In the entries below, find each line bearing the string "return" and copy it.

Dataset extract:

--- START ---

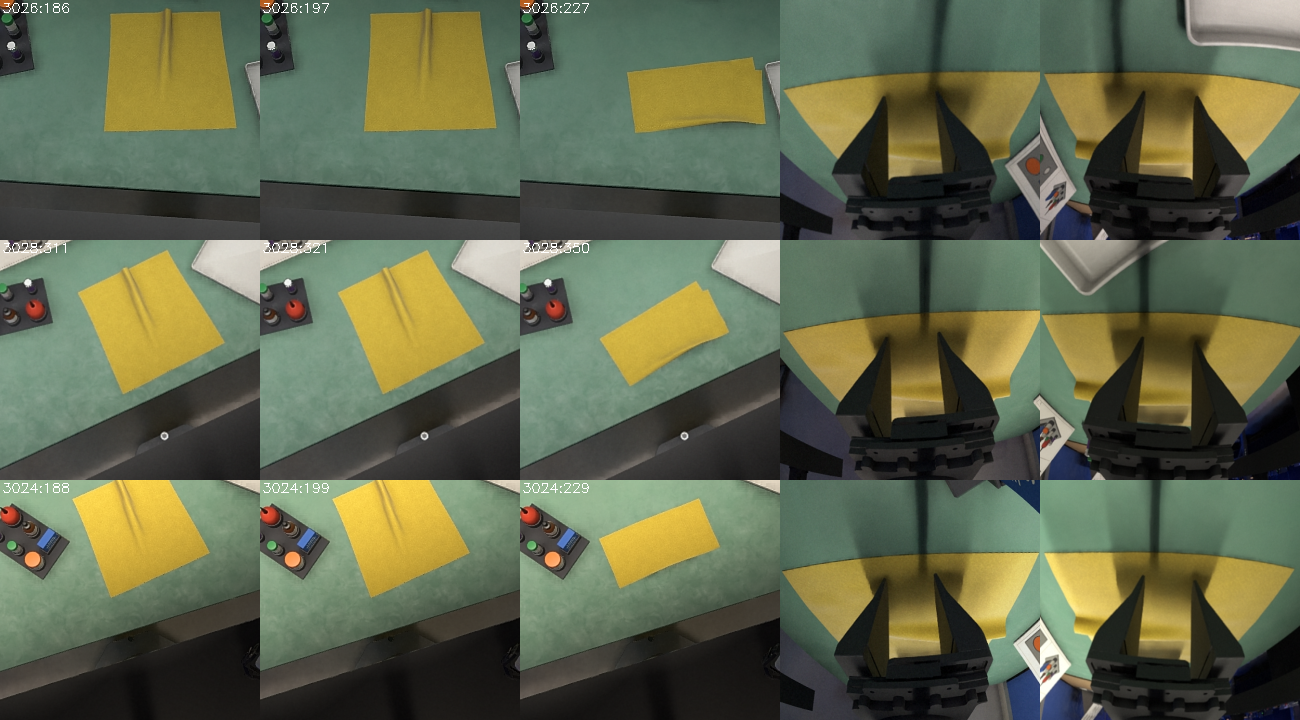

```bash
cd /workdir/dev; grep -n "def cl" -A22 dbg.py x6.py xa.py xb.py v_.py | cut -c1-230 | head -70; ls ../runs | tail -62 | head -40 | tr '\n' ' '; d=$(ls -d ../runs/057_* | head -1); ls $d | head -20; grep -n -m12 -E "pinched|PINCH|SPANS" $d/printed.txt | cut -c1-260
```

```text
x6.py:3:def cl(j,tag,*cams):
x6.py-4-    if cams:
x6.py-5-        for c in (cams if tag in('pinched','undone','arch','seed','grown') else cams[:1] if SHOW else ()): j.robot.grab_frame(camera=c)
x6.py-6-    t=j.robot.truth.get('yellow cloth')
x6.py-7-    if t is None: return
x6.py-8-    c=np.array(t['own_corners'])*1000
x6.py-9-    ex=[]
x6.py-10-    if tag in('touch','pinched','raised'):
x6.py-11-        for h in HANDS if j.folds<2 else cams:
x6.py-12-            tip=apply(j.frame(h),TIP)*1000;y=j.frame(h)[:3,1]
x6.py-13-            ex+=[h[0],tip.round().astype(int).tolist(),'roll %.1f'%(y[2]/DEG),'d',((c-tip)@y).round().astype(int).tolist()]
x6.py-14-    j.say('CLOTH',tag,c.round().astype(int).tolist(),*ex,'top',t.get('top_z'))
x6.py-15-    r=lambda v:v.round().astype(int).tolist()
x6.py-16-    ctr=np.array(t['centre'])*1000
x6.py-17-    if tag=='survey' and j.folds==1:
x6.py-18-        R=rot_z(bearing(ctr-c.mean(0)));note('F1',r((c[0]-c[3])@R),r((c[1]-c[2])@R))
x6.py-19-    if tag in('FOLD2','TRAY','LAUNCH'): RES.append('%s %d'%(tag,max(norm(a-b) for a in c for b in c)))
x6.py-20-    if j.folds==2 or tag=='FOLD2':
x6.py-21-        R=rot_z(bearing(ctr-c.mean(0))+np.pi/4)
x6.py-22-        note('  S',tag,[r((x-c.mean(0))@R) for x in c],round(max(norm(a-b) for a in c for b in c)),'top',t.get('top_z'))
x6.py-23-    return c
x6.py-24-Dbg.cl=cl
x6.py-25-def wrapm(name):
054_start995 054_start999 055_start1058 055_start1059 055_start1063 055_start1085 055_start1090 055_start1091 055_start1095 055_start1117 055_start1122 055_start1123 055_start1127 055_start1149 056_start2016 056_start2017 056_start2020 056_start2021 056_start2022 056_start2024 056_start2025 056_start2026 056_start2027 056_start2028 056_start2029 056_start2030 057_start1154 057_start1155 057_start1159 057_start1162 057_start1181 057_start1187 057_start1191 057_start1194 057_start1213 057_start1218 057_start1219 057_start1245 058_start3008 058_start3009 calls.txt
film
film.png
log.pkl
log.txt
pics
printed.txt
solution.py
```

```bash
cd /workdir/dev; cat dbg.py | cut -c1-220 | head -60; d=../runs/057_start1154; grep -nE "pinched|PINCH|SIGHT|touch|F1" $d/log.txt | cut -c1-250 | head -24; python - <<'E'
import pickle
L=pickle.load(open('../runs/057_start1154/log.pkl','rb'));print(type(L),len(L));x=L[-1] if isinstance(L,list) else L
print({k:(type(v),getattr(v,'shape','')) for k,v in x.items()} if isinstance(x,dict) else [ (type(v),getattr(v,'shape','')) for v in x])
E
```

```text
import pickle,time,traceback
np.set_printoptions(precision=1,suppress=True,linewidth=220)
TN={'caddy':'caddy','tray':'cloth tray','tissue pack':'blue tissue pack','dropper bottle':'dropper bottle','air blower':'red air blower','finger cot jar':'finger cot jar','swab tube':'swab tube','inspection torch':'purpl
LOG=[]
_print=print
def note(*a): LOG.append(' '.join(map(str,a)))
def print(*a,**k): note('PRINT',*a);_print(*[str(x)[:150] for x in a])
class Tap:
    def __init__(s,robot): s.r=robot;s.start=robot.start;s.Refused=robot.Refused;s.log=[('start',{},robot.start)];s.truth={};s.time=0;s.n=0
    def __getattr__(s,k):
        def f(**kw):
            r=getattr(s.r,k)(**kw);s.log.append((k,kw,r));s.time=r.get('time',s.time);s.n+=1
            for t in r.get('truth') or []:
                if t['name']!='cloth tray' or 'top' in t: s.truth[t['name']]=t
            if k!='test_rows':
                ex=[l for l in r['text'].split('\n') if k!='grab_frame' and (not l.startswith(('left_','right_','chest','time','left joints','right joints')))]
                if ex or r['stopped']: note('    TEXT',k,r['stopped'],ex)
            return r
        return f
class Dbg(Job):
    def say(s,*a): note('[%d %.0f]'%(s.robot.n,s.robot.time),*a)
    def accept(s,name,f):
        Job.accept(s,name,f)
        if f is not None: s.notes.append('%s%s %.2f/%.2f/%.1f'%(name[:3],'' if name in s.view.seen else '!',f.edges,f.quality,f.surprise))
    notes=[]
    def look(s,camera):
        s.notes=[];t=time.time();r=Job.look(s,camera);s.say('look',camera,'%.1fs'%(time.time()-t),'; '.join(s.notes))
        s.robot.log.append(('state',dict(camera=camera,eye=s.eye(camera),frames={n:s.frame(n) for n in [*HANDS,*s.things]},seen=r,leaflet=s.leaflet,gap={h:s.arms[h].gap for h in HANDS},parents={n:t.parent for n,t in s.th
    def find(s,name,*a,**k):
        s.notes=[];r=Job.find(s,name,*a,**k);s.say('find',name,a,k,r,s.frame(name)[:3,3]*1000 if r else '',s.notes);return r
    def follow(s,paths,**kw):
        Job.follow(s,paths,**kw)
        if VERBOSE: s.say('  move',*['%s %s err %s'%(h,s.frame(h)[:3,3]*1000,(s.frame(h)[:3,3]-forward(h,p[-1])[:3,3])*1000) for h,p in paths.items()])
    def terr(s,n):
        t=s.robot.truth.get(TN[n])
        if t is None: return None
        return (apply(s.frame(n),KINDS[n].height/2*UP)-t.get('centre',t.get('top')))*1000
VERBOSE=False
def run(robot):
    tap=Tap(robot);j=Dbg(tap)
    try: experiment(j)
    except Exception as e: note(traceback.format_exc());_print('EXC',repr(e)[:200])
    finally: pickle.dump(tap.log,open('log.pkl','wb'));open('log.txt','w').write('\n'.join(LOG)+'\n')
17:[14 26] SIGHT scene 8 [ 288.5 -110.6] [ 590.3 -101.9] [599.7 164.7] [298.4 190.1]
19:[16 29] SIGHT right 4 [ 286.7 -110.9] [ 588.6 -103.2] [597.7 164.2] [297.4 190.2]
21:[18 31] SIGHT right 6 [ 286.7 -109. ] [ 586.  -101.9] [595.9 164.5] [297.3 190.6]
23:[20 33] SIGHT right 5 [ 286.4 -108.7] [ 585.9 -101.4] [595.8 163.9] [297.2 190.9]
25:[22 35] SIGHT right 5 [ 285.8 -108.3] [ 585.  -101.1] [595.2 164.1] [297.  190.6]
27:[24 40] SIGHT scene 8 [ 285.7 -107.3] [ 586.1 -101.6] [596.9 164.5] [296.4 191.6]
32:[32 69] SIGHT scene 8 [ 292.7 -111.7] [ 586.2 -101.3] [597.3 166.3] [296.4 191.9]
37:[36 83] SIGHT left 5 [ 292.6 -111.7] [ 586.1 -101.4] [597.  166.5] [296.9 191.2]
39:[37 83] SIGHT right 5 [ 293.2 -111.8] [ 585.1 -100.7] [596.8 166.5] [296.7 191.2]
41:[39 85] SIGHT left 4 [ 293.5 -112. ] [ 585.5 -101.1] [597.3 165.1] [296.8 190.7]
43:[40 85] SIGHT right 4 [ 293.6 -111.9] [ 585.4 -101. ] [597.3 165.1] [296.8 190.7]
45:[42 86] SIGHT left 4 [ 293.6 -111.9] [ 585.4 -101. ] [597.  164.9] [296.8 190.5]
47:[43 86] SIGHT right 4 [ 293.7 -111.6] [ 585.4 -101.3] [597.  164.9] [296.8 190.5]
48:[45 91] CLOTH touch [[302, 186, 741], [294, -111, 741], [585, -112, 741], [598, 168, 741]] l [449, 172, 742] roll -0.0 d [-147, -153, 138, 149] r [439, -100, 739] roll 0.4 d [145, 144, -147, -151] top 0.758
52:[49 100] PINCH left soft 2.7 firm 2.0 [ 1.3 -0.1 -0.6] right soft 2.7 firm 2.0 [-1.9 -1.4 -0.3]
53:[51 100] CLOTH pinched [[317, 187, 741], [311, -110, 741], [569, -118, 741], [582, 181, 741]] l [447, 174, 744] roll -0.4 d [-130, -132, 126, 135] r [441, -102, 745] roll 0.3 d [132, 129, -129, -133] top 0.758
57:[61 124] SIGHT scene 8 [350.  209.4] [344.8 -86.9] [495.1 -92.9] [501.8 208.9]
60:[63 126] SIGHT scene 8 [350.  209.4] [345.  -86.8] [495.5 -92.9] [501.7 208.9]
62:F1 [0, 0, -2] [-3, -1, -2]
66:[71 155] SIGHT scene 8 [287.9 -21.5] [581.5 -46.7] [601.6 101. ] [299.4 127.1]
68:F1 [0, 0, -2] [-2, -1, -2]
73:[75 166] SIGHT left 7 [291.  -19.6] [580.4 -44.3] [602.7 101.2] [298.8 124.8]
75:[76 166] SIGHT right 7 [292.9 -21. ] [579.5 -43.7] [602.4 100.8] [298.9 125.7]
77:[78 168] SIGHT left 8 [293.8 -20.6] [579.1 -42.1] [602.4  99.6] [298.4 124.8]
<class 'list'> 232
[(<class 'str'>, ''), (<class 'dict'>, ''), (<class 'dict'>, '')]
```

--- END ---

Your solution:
x6.py-7-    if t is None: return
x6.py-23-    return c
            return r
        return f
        s.notes=[];r=Job.find(s,name,*a,**k);s.say('find',name,a,k,r,s.frame(name)[:3,3]*1000 if r else '',s.notes);return r
        if t is None: return None
        return (apply(s.frame(n),KINDS[n].height/2*UP)-t.get('centre',t.get('top')))*1000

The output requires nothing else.